The Fear of Being Sued

     A wealthy society, like a wealthy person, is apt to err on the side of caution, an instinct akin to trying to protect a lead in games. But what's going on here is not the age-old tension between caution and risk. There's a third dimension of risk that never existed, at least not in ordinary daily choices, until recent decades: legal risk. In any social dealings, whether selling products, managing employees, running a classroom, or building a playground, there's a chance that someone might be hurt or offended. And in modern America that carries with it the risk of being sued.

     Dealing with legal risk is different from dealing with other risks because, instead of weighing the benefits and costs of a choice, it requires focusing on the lowest common denominator. A choice might be beneficial or productive but nonetheless carry huge legal risk. The playground could be perfectly suited for its purpose, attracting tens of thousands of children to healthy activity, and still be the source of liability whenever some boy decides to launch himself off the swing and breaks his leg--as is certain to occur from time to time.

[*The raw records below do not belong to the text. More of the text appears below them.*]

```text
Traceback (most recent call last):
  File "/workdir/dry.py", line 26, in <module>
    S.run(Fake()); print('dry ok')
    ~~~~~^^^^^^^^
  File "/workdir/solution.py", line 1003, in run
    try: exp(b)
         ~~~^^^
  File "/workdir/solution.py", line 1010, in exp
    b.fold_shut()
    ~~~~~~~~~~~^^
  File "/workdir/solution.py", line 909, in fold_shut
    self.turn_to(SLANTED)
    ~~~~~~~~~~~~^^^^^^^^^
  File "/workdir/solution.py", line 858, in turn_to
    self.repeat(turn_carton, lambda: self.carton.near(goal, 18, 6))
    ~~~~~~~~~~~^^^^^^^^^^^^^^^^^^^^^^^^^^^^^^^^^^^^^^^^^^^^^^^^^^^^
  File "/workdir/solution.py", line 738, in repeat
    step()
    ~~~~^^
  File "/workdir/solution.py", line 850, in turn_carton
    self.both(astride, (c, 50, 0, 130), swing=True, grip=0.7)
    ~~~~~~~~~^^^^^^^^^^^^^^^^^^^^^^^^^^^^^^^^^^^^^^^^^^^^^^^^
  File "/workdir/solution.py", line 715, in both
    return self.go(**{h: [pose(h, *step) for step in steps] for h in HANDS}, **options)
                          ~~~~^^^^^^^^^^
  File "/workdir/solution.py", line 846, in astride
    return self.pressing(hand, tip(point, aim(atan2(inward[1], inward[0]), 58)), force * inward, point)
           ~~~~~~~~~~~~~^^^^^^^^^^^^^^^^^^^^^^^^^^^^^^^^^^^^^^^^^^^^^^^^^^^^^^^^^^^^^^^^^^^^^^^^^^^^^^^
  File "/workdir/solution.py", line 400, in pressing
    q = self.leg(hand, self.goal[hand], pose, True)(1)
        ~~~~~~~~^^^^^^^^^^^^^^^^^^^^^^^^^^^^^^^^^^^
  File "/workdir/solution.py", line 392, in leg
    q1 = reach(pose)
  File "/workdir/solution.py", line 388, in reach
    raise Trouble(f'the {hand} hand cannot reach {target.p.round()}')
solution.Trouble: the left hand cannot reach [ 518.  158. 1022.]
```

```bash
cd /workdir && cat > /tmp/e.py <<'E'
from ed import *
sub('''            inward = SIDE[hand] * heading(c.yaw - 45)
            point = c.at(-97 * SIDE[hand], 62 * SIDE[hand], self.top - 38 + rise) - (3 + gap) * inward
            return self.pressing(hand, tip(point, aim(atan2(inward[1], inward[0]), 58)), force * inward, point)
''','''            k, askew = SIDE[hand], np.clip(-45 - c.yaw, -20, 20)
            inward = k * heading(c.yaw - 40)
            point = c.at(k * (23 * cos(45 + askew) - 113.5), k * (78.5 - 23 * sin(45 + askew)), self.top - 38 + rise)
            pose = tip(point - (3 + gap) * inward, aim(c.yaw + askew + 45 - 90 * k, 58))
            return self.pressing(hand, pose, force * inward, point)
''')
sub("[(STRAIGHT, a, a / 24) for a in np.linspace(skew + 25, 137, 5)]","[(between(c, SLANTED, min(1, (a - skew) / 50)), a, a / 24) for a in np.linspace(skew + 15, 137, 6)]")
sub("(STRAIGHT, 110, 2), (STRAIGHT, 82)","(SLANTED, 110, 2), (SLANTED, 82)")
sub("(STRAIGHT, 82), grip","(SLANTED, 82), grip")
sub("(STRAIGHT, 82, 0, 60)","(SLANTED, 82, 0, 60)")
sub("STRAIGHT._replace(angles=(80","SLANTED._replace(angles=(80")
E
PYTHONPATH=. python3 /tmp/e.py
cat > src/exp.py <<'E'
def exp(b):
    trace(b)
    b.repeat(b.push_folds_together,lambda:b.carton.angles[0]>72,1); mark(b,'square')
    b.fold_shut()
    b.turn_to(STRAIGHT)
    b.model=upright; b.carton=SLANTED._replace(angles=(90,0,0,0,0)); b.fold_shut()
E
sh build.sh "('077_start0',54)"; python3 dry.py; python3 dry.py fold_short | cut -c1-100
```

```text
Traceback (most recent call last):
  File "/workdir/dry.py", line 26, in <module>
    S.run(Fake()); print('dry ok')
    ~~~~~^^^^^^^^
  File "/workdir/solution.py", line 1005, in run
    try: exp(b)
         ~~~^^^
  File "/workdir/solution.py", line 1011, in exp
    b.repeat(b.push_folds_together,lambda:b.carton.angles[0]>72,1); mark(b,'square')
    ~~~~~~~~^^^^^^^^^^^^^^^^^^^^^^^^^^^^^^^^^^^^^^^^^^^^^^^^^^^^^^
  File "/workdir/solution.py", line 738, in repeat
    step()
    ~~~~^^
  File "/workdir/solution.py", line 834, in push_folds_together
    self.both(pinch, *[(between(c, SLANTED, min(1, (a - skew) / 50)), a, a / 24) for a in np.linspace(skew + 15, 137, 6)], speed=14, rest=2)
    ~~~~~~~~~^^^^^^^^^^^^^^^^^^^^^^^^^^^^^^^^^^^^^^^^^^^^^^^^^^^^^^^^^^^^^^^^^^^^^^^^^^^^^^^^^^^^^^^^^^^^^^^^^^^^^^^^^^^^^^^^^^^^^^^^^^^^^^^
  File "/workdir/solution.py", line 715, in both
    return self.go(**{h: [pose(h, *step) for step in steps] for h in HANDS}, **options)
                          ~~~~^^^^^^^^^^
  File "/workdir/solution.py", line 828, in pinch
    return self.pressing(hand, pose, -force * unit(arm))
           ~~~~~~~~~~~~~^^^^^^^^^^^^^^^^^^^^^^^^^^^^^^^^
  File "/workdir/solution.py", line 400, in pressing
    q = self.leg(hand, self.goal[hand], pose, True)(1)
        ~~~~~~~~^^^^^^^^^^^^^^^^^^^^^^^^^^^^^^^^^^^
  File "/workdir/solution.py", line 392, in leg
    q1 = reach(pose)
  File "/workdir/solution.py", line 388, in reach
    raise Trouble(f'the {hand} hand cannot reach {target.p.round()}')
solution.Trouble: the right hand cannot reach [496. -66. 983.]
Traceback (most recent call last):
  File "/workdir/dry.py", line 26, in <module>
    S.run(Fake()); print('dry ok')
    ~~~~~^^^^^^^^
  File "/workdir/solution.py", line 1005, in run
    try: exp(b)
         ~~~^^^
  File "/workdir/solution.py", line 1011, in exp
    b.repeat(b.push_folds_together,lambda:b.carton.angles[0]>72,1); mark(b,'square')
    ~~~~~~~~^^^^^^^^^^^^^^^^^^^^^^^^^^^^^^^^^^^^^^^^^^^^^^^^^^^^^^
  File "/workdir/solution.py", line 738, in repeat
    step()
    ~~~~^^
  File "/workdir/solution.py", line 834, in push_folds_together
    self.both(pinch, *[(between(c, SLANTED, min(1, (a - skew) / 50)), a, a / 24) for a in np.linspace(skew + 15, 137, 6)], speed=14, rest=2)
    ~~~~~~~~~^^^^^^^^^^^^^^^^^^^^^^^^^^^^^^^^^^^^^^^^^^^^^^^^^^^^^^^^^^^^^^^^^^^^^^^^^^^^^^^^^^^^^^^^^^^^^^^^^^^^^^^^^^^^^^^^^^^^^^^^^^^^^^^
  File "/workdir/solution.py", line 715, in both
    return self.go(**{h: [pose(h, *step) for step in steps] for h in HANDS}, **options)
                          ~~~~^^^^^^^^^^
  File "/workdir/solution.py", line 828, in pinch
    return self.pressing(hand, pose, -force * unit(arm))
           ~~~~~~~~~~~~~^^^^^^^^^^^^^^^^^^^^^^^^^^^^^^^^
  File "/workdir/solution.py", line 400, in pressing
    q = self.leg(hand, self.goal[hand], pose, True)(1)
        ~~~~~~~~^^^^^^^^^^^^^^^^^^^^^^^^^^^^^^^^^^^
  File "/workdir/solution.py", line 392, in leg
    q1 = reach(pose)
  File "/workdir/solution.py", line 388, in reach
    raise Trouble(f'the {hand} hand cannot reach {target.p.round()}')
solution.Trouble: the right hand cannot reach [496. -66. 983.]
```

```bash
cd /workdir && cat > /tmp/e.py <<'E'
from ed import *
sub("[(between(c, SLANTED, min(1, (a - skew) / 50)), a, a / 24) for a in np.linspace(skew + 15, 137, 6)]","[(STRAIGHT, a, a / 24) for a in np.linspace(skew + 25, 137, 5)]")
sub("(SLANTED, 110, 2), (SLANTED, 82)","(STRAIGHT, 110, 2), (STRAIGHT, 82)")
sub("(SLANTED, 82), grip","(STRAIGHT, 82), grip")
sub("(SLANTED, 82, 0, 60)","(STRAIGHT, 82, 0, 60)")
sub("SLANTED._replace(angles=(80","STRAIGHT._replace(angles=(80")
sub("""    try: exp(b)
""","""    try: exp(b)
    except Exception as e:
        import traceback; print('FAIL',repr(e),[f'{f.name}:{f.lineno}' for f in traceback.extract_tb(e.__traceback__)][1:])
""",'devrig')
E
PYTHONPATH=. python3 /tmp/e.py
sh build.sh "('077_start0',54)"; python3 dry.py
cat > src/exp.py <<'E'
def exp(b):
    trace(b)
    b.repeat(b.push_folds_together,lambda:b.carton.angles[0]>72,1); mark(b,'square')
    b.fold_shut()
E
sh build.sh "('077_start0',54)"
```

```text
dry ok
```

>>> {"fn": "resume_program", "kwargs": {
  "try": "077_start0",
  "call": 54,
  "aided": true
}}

     This is not a problem that takes care of itself. America has a public health crisis but doesn't know how to make the legal choices needed to let children to take the risks of growing up. We don't know how to say that sometimes things go wrong. This is an odd phenomenon, as if the adults fell on their heads and developed a kind of amnesia about how life works. The victim of an accident appears, demanding satisfaction, and we shrink back in legal fear.